Aujourd’hui, une double femme sauvage. Non point l’archétype jungien, dont les interprétations sont parfois tendancieuses. Mais deux fois une femme des bois, semi-animale, velue (Rutebeuf dit d’elle que sa poitrine était « moussue »), vêtue de sa seule chevelure, la peau noire, émaciée, vivant dans le désert loin des hommes. Une animalité qu’on pourrait aisément sexualiser, mais qui, ici, est transcendée dans la piété et la repentance. Marie l’Égyptienne se prostitua à Alexandrie de 12 à 29 ans (on pense à Pierre Louÿs), puis partit en Palestine, payant son passage de ses charmes; une fois à Jérusalem, elle ne put pénétrer dans le Saint-Sépulcre, une force invisible lui en interdisant l’entrée. Réalisant alors ses péchés, elle se repentit et partit dans le désert de l’autre côté du Jourdain, y vivant pendant 47 ans avec seulement trois petits pains qu’elle avait achetés avant son départ avec trois deniers reçus en aumône. L’anachorète Zosime la rencontra et ui donna la communion, elle mourut peu après et Zosime l’enterra avec l’aide d’un lion. Sa chevelure abondante est certes un signe du dédain qu’elle avait pour son corps une fois ermite, corps qui était auparavant son trésor le plus cher quand elle se prostituait; c’est aussi une marque de pudeur qui cache sa nudité, et, enfin, ce sera son linceul.

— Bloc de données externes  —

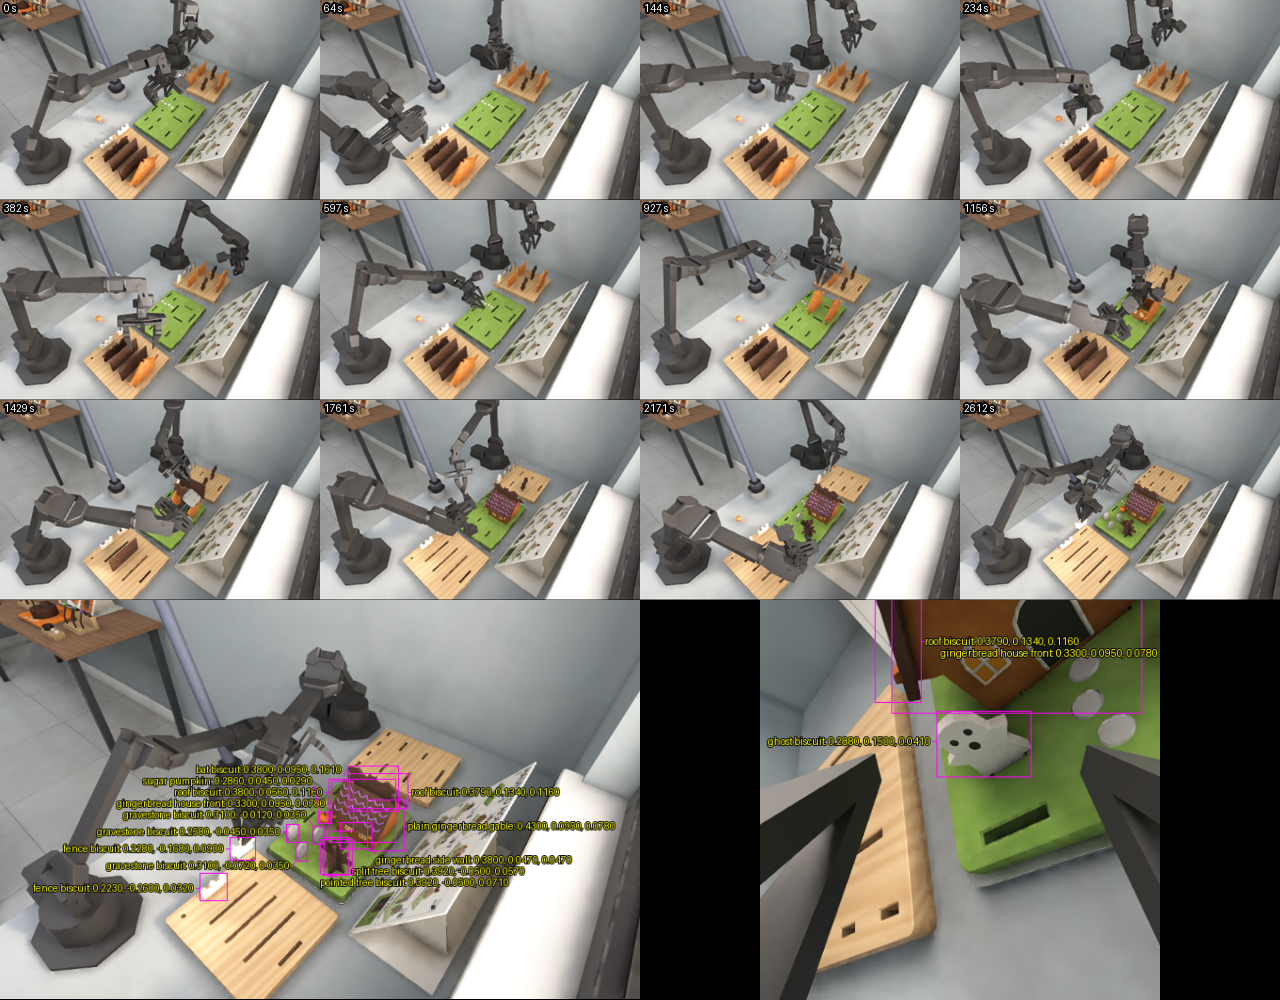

Et donc, à Saint-Germain-l’Auxerrois, l’église des Rois, il y a deux statues de Marie l’Égyptienne : celle du porche n’est qu’une copie (moulage ?), sans doute par Louis Desprez, et il faut aller dans une des chapelles à droite pour voir la statue originale, de la fin du XVe siècle ou du début du XVIe, en pierre polychrome, un des rares vestiges de la polychromie statuaire. La sainte à la beauté juvénile, au visage doux, les yeux en amande (le droit plus éteint que le gauche), n’est pas entièrement nue, un tissu bleu ceignant son bassin; elle n’est pas maigre du tout (voyez ses cuisses !) et sa peau est bien blanche : une vision occidentalisée et esthétisée. Il faut aller voir des représentations d’elle dans le culte orthodoxe (où elle est très vénerée et aussi cette vidéo), pour la voir plus réalistiquement représentée (ici aussi), maigre et noire (que sa noirceur de peau soit celle d’une Africaine ou qu’elle soit due au soleil du désert).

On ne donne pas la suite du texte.